Le projet de décret sur le suivi ambulatoire des patients en soins psychiatriques sous contrainte précise le contenu des conventions qui devront être signées par les directeurs d'établissement.
Le projet de décret sur "la réinsertion sociale des personnes faisant l'objet de soins psychiatriques" a été présenté aux fédérations hospitalières, aux conférences nationales de directeurs d'hôpitaux et de présidents de commissions médicales d'établissement (CME) et aux associations d'usagers et de famille. Il a été envoyé pour avis aux syndicats de praticiens hospitaliers.
Le projet de décret est un texte d'application de la loi du 5 juillet 2011 sur les soins psychiatriques sous contrainte concernant les patients qui seront suivis en ambulatoire avec un "programme de soins", une des nouveautés introduites par cette loi.
La loi prévoit, à son article 8, la signature de conventions entre l'établissement de santé accueillant des patients sous contrainte, le préfet, les collectivités territoriales compétentes et le directeur général de l'agence régionale de santé (ARS) pour déterminer comment "assurer le suivi" et "favoriser la réinsertion sociale" de ces patients. Les conventions doivent aussi préciser les conditions dans lesquelles une réhospitalisation à temps plein peut être mise en œuvre.
Selon le projet de décret, la convention devra porter sur les modalités de coopération entre les professionnels sanitaires, médicosociaux et sociaux et des services territoriaux d'assistance sociale pour la prise en charge de la personne, sur "les conditions d'organisation des réponses des différents acteurs sur un territoire déterminé et les procédures à mettre en œuvre en cas d'urgence".
Cette prise en charge devra être coordonnée avec "les actions de soutien et d'accompagnement des familles et des aidants des patients menées par l'établissement de santé et les associations" d'usagers.
Un article du projet de décret porte sur les échanges d'information entre les professionnels sur le patient.
Le psychiatre hospitalier traitant "informe les professionnels sociaux et médicosociaux intervenant dans la réinsertion" du passage en suivi ambulatoire (avant sa mise en œuvre), "des caractéristiques du patient", de "ses difficultés" et de "ses besoins en matière de réinsertion sociale", est-il indiqué.
Pendant le suivi, il devra y avoir des "échanges réguliers sur la réinsertion sociale du patient et sur son évolution, afin de favoriser la continuité de la prise en charge, d'éviter les situations de crise et les réhospitalisations à temps complet en urgence".
Par ailleurs, les professionnels sociaux et médicosociaux intervenant dans la réinsertion seront "informés des lieux et des horaires des différentes modalités de prise en charge mentionnées dans le programme de soins".
Dans le cas où une réhospitalisation à temps complet est nécessaire, la convention devra prévoir l'organisation pour le transport du patient vers l'hôpital et l'accès au domicile du patient par l'équipe soignante.
L'équipe soignante aura la possibilité d'être escortée par les forces de l'ordre, expressément requises par le préfet "lorsque le patient présente un risque d'atteinte grave à l'ordre public résultant de sa dangerosité particulière attestée par un certificat ou un avis médical".

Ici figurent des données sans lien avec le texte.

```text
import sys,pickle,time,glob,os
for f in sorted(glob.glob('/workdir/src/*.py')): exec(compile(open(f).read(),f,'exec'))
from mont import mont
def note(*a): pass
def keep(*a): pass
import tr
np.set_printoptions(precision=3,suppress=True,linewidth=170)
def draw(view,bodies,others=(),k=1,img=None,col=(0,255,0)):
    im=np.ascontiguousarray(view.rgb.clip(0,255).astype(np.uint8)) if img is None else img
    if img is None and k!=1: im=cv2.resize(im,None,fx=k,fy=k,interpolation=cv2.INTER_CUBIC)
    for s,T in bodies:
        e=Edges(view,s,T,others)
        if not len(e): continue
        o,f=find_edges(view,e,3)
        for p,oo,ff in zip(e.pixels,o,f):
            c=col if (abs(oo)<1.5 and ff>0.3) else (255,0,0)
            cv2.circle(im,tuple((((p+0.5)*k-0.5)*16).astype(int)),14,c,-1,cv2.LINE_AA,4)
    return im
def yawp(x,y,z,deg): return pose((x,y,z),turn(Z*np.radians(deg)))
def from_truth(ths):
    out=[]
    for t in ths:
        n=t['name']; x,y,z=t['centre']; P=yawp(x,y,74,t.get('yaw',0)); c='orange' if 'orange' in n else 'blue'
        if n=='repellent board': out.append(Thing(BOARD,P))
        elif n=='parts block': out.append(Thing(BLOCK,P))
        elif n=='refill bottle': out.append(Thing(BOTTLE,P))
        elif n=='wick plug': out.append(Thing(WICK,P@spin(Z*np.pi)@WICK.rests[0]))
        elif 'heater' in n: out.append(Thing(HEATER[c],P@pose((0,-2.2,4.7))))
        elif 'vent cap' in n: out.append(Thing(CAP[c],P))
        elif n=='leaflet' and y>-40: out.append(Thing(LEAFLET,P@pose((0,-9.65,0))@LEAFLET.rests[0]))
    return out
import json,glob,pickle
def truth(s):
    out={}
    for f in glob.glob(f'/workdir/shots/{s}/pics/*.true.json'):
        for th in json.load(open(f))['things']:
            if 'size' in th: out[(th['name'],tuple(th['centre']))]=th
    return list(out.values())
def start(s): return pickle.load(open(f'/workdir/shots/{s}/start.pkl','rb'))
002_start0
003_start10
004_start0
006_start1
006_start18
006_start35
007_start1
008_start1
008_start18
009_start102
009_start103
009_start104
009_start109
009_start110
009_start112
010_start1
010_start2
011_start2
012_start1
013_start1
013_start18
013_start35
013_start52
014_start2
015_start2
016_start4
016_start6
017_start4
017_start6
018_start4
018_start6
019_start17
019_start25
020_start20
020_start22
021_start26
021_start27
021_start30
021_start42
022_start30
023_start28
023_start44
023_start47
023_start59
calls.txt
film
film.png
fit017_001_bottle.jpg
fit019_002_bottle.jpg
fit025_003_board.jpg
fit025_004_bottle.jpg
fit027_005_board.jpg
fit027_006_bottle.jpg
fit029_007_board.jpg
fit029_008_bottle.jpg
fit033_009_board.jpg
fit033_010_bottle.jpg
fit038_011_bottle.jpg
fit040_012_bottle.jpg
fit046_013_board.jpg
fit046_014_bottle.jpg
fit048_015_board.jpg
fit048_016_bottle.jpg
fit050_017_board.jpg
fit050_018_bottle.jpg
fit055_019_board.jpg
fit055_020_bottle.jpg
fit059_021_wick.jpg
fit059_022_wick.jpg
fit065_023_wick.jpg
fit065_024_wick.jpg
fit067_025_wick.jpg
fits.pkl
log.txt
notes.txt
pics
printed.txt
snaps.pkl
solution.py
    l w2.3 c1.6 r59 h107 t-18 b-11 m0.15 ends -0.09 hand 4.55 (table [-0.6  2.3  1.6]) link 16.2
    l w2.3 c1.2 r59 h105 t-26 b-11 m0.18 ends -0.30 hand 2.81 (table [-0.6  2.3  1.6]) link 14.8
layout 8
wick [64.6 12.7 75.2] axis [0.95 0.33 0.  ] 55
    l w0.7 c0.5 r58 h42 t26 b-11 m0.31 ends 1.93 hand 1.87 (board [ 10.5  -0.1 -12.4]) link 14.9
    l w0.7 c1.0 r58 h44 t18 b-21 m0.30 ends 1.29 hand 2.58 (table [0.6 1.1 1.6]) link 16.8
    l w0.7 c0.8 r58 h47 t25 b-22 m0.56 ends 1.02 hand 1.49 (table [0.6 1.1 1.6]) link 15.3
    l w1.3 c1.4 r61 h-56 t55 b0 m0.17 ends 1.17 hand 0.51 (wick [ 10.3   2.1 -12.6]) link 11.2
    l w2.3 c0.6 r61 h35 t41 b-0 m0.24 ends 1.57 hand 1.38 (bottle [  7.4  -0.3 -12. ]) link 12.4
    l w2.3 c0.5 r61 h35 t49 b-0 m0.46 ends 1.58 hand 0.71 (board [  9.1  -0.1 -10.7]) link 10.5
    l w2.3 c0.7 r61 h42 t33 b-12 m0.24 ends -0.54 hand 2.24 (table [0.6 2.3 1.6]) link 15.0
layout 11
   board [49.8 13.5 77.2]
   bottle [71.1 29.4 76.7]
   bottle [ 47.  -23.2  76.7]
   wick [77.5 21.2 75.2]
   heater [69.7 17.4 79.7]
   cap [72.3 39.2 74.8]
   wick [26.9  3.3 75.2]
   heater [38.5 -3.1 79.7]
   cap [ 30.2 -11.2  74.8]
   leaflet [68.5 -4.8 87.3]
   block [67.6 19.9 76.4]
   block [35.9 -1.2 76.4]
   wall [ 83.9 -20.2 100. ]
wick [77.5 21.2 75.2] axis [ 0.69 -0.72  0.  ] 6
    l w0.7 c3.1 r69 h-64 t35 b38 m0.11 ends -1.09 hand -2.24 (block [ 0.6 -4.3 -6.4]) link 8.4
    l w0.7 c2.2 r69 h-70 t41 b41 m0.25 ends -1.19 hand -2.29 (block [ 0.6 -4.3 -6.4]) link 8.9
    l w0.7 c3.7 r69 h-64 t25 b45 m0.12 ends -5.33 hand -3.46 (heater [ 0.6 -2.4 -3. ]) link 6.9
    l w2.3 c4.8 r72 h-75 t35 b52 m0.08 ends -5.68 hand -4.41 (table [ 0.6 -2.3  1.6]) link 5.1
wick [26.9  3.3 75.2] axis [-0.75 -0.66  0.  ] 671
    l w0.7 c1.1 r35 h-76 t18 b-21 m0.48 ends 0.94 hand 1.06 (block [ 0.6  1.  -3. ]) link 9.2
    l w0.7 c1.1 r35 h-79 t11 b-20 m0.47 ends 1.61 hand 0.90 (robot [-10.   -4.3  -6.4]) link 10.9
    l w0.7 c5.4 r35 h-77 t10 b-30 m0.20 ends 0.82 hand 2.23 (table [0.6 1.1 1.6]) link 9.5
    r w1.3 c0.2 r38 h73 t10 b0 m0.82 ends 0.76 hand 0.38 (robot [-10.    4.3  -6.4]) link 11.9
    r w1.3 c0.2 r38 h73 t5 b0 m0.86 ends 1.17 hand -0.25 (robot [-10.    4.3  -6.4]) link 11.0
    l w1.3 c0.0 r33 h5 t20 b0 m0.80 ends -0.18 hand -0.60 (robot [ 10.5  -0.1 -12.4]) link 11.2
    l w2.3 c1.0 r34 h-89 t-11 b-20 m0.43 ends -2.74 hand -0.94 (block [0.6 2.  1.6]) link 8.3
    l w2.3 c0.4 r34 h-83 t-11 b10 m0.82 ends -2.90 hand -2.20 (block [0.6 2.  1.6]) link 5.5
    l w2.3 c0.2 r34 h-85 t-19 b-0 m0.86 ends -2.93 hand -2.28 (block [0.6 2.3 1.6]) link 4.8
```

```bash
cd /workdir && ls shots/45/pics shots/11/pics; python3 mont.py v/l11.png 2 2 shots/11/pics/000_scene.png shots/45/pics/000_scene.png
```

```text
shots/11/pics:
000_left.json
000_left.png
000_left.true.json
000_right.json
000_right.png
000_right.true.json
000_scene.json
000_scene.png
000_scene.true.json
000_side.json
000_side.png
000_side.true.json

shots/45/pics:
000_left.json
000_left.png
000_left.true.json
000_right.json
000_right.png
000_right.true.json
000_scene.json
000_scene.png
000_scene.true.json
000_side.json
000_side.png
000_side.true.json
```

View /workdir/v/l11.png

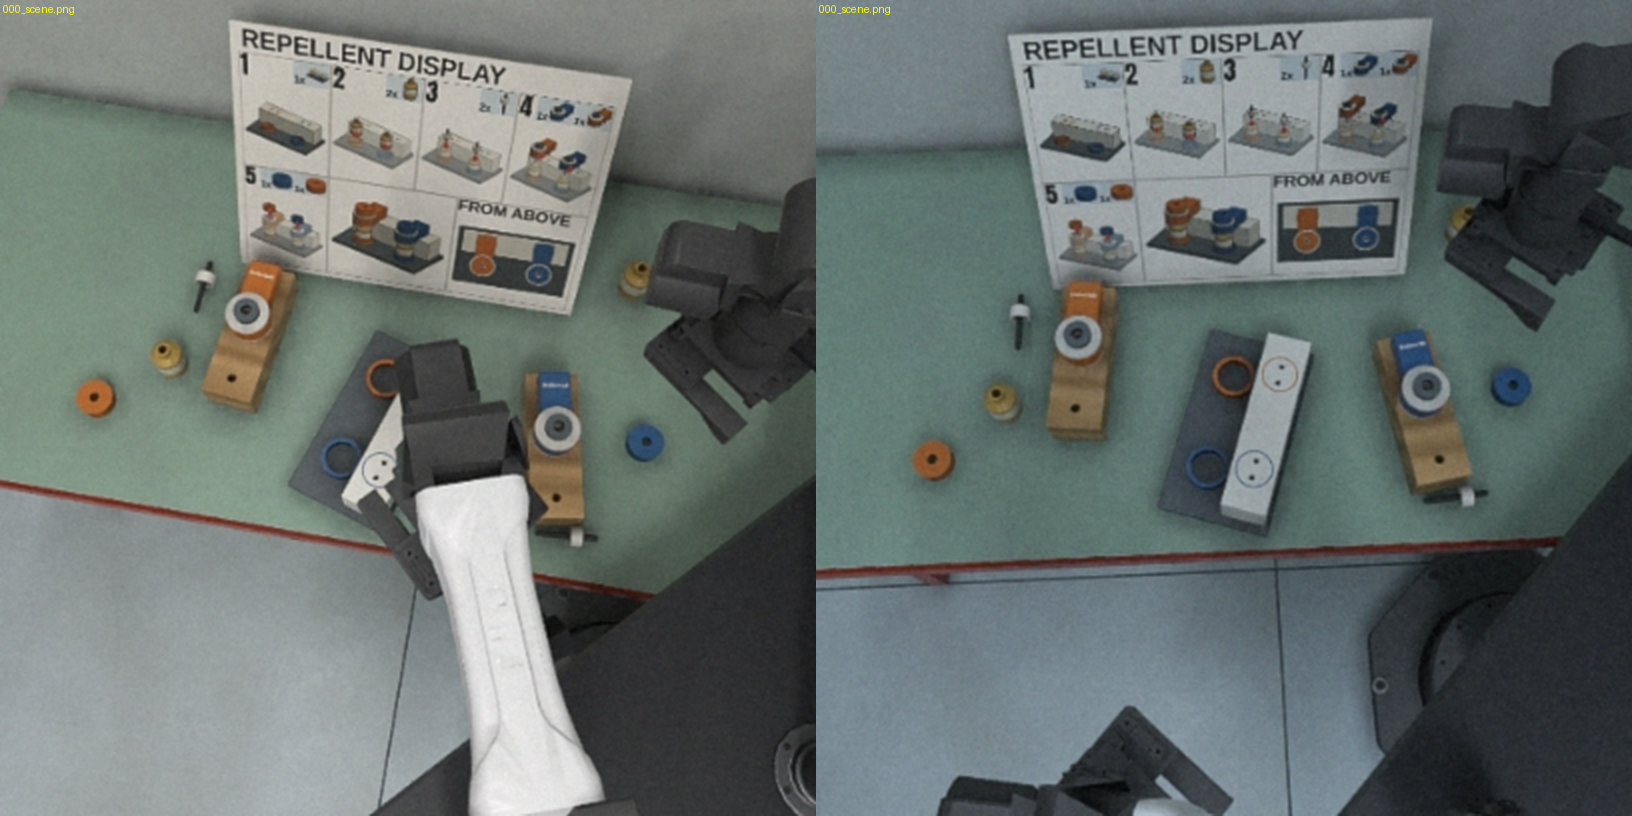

Pour l'accès au domicile, l'équipe soignante devra d'abord "tenter d'obtenir l'assentiment du patient" et, seulement en cas de "refus réitéré", elle saisira le directeur d'établissement qui sollicitera le recours aux forces de l'ordre. Dans ce cas, les forces de l'ordre devront être requises par le préfet "lorsque les troubles mentaux du patient compromettent sa sécurité et la sûreté des personnes ou portent atteinte, de façon grave, à l'ordre public".
La convention devra aussi prévoir, pour les équipes soignantes et les professionnels sociaux et médicosociaux, "leurs besoins communs et spécifiques en formation, notamment en matière de connaissances des pathologies mentales, de soins sans consentement, de dispositifs pour la réinsertion sociale".
L'Union syndicale de la psychiatrie (USP) a critiqué jeudi dans un communiqué les "nouvelles atteintes au secret médical" organisées par le décret du fait des partages d'informations et "l'atteinte extrêmement grave à la vie privée et à l'inviolabilité du domicile" du patient. Le syndicat a demandé le retrait du projet.